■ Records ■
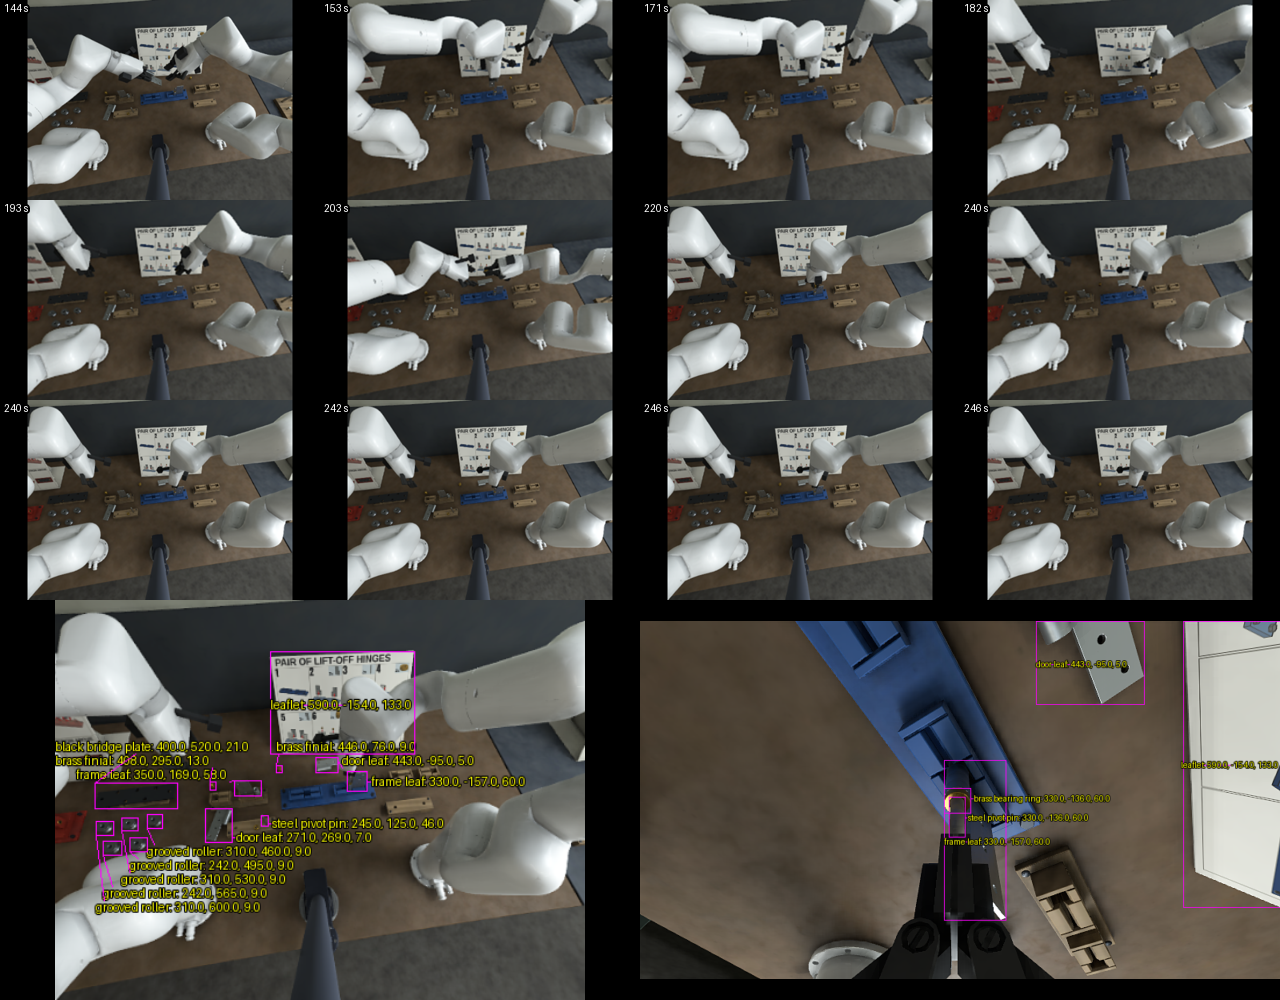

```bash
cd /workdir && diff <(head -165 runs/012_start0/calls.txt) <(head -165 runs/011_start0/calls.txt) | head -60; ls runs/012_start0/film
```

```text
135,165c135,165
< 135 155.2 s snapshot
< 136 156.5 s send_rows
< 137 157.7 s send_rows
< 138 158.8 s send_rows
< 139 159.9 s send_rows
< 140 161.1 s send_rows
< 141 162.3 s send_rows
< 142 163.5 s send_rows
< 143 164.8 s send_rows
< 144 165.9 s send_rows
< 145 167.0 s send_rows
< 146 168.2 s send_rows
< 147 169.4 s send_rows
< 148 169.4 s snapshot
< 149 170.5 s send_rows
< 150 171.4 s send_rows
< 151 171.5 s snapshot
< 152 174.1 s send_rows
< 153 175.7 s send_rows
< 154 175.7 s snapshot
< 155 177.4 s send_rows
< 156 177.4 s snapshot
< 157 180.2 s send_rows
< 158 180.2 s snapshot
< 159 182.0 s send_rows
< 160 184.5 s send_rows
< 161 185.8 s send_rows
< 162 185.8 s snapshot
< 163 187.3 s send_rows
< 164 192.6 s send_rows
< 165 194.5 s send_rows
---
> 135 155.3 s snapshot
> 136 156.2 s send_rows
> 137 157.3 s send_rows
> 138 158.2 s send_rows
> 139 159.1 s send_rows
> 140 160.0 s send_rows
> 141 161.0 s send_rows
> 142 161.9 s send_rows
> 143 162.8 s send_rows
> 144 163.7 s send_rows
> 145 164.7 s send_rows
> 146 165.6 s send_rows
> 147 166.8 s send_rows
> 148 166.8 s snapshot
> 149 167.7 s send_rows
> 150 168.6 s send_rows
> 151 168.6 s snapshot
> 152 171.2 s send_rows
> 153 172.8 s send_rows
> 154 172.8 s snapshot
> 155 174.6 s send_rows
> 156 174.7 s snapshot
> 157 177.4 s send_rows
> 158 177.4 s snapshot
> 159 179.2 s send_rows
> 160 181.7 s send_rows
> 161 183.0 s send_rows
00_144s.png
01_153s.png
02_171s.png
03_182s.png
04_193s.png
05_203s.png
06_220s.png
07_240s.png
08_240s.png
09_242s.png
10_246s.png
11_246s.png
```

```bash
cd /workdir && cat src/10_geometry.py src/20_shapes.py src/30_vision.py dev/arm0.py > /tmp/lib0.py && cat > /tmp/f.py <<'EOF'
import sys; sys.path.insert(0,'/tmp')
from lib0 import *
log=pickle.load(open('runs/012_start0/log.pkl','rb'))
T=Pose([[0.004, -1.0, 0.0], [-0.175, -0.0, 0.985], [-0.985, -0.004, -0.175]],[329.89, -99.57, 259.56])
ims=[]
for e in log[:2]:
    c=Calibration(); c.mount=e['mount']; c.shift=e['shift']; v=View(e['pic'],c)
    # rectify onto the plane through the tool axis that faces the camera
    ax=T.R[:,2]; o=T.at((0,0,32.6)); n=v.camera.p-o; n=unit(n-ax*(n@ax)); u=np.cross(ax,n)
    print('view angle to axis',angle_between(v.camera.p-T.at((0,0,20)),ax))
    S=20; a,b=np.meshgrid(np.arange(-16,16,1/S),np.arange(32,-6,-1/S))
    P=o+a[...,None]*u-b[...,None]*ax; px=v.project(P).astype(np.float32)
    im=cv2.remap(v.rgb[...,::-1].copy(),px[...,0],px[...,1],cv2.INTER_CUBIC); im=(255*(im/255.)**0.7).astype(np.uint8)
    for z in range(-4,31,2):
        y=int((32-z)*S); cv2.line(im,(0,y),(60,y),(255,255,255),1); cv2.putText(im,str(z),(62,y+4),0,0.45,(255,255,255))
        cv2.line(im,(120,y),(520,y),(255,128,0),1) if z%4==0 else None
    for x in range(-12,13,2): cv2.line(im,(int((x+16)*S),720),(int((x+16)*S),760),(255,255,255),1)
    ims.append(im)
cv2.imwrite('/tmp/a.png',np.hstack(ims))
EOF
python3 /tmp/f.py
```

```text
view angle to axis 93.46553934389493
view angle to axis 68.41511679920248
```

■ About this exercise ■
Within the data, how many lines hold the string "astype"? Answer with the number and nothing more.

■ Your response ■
2